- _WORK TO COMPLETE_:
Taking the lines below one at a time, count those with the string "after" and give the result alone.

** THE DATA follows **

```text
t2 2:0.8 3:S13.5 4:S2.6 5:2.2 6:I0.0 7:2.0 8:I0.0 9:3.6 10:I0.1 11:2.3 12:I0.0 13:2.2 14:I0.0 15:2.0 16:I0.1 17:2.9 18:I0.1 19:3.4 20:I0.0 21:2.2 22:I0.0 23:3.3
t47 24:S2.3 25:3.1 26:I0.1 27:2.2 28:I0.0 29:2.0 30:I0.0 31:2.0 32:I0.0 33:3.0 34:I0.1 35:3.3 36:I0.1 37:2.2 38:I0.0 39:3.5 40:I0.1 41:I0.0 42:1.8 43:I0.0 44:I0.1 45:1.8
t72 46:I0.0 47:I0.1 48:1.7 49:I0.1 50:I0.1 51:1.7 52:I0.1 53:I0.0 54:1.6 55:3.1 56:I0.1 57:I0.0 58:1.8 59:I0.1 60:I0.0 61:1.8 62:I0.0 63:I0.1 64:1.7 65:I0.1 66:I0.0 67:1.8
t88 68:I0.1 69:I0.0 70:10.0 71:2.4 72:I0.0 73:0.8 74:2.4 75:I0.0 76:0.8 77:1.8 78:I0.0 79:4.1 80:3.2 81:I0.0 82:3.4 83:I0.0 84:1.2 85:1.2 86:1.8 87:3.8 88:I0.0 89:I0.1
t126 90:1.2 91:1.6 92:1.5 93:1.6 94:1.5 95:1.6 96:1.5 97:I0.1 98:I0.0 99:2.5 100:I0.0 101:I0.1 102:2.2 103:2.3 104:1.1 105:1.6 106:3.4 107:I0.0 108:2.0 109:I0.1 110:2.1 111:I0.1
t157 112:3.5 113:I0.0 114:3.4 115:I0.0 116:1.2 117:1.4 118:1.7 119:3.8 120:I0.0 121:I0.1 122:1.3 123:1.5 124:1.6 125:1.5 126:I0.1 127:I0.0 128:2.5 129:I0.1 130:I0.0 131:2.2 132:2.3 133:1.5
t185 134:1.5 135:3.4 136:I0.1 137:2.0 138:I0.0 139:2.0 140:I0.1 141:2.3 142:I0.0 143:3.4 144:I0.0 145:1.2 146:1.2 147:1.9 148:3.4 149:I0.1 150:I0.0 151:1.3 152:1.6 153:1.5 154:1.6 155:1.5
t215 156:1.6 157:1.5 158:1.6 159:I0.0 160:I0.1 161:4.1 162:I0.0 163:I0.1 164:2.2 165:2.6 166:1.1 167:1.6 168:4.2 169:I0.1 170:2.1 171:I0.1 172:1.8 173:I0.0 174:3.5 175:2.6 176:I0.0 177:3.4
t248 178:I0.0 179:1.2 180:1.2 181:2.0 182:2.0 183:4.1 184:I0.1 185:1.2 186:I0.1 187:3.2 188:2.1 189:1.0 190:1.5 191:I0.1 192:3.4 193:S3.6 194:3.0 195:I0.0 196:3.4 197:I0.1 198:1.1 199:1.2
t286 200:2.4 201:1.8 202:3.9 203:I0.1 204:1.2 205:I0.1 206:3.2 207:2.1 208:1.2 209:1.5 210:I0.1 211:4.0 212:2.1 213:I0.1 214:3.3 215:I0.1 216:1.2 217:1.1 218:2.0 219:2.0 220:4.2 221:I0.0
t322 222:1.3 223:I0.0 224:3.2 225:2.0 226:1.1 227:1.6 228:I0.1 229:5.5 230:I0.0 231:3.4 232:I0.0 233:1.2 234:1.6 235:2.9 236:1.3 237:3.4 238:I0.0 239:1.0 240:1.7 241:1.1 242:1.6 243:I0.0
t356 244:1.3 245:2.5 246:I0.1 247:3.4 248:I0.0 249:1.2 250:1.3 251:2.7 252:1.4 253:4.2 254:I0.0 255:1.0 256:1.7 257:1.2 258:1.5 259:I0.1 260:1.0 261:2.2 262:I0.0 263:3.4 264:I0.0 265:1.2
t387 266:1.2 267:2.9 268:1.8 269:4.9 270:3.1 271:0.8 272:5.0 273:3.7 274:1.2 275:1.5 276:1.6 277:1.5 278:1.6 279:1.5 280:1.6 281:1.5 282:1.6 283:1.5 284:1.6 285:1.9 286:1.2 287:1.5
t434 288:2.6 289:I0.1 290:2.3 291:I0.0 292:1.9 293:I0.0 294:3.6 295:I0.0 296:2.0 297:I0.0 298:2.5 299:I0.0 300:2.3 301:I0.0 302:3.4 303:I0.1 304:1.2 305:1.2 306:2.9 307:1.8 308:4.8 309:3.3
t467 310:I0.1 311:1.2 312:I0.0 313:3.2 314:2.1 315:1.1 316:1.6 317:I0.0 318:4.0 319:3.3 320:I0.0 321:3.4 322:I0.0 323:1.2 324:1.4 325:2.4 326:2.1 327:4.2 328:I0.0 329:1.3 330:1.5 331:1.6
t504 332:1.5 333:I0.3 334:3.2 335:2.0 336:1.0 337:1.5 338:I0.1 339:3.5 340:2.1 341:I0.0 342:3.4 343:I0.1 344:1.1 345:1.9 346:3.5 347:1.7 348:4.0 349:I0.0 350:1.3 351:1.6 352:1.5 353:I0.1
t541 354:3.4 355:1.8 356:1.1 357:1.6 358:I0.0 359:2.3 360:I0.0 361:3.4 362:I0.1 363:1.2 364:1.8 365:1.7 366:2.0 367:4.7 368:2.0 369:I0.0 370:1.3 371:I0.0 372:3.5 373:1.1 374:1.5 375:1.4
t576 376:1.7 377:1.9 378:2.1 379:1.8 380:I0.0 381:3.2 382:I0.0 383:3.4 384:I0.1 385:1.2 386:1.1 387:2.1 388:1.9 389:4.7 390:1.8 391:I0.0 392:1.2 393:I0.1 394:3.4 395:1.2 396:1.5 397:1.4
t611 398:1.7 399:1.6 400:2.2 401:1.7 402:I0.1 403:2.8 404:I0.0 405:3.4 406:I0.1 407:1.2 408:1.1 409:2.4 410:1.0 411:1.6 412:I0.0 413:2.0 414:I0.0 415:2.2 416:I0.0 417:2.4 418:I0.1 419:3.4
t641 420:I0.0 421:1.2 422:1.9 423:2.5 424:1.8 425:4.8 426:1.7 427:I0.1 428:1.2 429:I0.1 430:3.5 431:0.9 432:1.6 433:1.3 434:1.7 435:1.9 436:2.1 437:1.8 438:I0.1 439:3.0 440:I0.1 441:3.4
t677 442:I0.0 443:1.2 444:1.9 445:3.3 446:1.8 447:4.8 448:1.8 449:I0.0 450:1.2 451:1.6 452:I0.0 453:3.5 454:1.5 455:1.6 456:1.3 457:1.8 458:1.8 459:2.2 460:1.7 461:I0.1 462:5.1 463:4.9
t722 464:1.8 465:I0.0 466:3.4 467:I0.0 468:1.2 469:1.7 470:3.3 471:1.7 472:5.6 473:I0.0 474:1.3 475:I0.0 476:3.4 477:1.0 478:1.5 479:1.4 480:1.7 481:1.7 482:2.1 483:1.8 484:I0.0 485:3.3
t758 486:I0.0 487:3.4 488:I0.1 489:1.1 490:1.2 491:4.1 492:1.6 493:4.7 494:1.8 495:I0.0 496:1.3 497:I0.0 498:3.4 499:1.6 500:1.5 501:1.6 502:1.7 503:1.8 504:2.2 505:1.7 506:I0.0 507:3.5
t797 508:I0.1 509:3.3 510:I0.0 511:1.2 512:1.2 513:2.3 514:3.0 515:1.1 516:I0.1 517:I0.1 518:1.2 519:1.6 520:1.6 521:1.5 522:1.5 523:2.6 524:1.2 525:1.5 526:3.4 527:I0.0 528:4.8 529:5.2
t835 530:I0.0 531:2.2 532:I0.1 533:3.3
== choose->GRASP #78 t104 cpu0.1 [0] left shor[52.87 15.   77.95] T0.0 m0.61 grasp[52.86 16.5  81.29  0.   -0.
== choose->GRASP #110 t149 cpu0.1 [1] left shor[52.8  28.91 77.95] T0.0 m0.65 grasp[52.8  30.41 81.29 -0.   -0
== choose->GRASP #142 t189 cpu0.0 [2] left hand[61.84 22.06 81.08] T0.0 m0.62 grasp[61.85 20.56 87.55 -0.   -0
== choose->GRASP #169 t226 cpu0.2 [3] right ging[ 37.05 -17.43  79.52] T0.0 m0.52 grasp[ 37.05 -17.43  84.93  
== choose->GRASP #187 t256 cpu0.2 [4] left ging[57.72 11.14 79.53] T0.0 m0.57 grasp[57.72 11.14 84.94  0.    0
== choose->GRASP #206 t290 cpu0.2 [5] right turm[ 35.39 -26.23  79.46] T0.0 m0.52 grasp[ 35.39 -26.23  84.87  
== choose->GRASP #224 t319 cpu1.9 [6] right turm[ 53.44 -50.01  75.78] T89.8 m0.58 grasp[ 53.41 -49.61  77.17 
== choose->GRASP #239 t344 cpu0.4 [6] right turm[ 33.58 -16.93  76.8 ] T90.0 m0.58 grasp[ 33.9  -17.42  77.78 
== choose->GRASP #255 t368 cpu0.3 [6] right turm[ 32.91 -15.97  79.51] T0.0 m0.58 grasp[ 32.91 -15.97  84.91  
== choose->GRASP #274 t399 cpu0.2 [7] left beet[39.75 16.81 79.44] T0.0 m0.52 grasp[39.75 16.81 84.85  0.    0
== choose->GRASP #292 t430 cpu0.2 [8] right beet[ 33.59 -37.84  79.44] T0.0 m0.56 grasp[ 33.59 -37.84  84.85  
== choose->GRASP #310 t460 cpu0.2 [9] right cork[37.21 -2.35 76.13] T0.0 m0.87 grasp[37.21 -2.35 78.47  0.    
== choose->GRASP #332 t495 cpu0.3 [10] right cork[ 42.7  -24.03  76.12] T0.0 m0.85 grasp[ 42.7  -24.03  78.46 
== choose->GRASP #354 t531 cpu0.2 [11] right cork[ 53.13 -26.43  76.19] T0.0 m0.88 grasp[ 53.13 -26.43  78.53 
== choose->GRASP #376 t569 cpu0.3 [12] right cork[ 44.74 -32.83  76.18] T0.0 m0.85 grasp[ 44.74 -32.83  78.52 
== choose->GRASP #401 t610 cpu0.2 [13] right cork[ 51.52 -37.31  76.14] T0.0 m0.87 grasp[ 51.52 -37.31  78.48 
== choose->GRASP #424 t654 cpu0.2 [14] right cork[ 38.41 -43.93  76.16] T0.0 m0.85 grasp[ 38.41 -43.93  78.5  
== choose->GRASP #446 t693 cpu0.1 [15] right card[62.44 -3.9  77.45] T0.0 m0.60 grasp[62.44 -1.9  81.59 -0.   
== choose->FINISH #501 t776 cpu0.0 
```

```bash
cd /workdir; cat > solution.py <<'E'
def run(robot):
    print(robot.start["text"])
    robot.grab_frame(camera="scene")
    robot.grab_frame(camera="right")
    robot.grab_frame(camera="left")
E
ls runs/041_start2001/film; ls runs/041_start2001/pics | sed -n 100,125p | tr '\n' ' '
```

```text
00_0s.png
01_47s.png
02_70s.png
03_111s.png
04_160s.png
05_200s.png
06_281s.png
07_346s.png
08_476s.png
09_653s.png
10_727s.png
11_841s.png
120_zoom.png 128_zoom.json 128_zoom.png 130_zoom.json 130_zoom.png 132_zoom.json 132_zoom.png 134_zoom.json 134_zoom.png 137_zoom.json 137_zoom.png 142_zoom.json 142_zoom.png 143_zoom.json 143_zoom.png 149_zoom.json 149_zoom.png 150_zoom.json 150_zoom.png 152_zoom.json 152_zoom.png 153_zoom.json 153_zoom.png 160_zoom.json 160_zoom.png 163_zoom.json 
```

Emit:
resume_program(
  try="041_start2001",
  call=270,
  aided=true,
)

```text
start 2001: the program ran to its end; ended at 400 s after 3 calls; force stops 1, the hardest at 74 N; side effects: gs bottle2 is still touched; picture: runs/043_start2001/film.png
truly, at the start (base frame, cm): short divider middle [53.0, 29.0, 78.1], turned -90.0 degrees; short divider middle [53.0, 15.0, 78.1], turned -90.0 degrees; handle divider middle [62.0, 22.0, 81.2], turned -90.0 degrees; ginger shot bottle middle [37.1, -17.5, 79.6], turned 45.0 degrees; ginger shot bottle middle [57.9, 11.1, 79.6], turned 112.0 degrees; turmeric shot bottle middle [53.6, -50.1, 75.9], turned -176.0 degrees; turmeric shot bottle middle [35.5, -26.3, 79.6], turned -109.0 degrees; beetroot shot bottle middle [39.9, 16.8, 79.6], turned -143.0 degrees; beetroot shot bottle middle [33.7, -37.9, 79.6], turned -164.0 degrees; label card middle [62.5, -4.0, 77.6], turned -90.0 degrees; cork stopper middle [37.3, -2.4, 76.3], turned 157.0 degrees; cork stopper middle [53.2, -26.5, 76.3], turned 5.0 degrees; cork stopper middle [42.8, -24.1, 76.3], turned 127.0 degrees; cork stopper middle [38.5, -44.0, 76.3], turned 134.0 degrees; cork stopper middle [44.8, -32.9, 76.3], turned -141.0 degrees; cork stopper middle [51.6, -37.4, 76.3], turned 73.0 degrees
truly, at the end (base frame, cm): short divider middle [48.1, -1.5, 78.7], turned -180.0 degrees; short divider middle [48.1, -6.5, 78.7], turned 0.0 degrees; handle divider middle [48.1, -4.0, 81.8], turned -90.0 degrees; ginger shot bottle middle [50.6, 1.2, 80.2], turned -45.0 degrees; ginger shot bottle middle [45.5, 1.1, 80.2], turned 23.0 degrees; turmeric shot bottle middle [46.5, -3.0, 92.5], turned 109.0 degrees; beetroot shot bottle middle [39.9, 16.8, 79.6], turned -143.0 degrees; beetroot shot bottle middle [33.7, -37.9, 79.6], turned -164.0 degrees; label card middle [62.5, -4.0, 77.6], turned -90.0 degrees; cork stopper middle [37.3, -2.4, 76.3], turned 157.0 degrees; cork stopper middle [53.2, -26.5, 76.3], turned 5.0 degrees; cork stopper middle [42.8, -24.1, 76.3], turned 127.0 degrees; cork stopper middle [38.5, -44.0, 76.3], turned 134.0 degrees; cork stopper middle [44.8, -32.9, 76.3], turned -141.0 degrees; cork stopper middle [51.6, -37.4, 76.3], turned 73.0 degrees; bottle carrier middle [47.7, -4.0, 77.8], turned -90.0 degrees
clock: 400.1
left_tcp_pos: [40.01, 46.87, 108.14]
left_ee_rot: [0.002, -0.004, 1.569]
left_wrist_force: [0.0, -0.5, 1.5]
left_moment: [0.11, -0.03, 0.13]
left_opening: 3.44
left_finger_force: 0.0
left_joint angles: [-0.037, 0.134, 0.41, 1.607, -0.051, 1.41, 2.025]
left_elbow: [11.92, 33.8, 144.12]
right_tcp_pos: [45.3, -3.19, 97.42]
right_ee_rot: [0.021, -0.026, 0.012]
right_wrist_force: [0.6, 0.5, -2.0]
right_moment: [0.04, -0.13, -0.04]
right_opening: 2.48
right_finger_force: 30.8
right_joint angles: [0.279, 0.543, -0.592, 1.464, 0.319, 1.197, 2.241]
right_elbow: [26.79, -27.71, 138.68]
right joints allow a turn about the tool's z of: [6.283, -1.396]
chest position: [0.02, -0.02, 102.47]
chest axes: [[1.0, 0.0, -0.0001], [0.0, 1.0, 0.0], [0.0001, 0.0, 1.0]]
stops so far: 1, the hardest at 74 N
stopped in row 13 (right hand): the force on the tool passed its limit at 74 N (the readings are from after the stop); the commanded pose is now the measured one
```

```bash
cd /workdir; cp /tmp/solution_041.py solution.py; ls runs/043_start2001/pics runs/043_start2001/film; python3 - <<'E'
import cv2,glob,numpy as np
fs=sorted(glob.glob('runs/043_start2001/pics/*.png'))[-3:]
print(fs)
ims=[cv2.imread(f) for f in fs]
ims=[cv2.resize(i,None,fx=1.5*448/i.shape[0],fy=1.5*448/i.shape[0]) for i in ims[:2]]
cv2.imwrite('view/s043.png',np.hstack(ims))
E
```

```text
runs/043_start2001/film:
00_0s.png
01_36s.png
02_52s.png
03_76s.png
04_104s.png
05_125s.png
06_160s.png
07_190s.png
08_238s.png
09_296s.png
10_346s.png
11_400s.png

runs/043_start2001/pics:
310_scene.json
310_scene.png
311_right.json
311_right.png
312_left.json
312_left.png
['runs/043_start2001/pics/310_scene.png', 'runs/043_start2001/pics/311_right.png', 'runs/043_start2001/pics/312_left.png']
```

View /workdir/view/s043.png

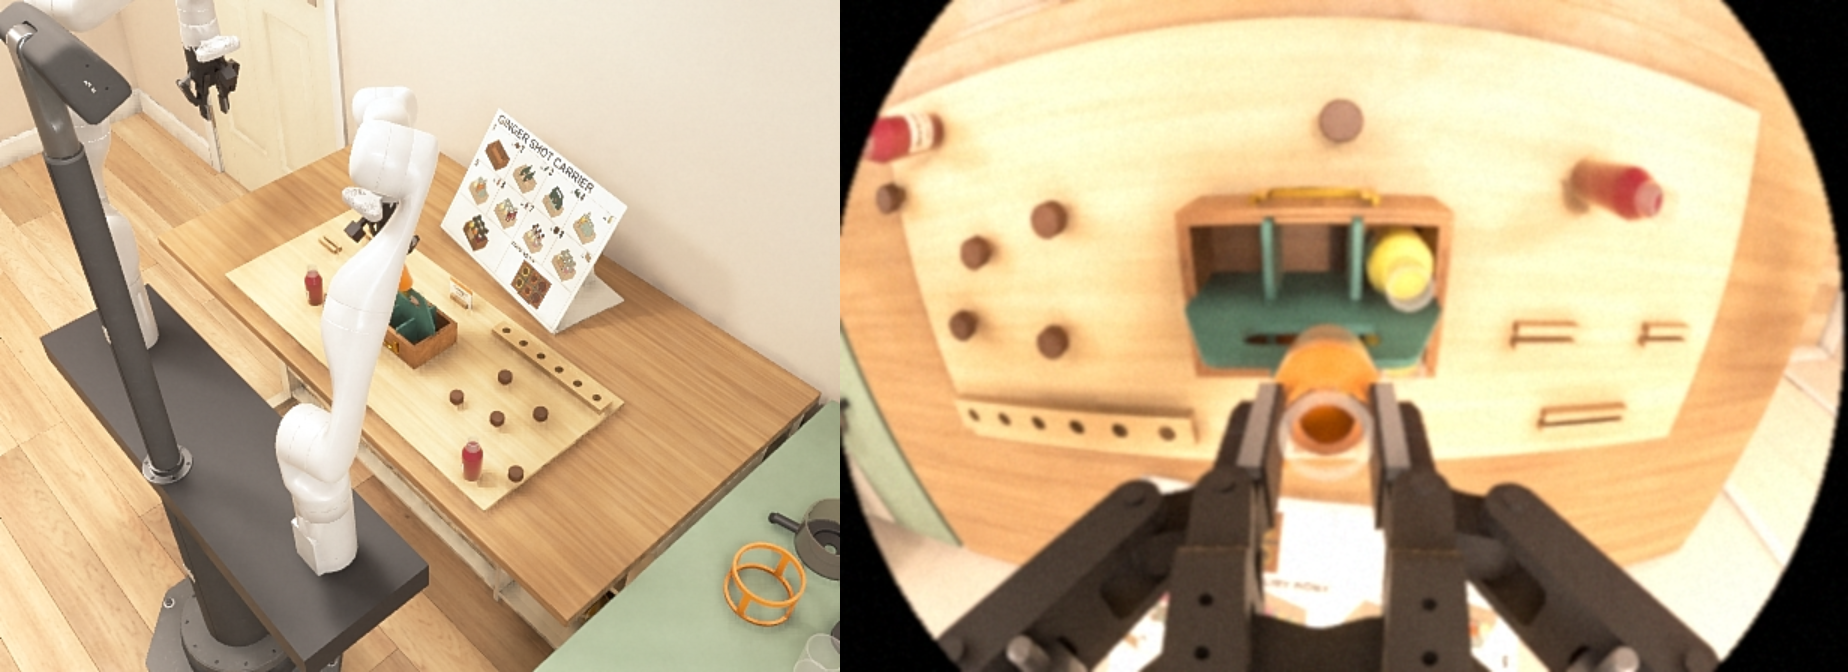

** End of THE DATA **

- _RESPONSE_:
2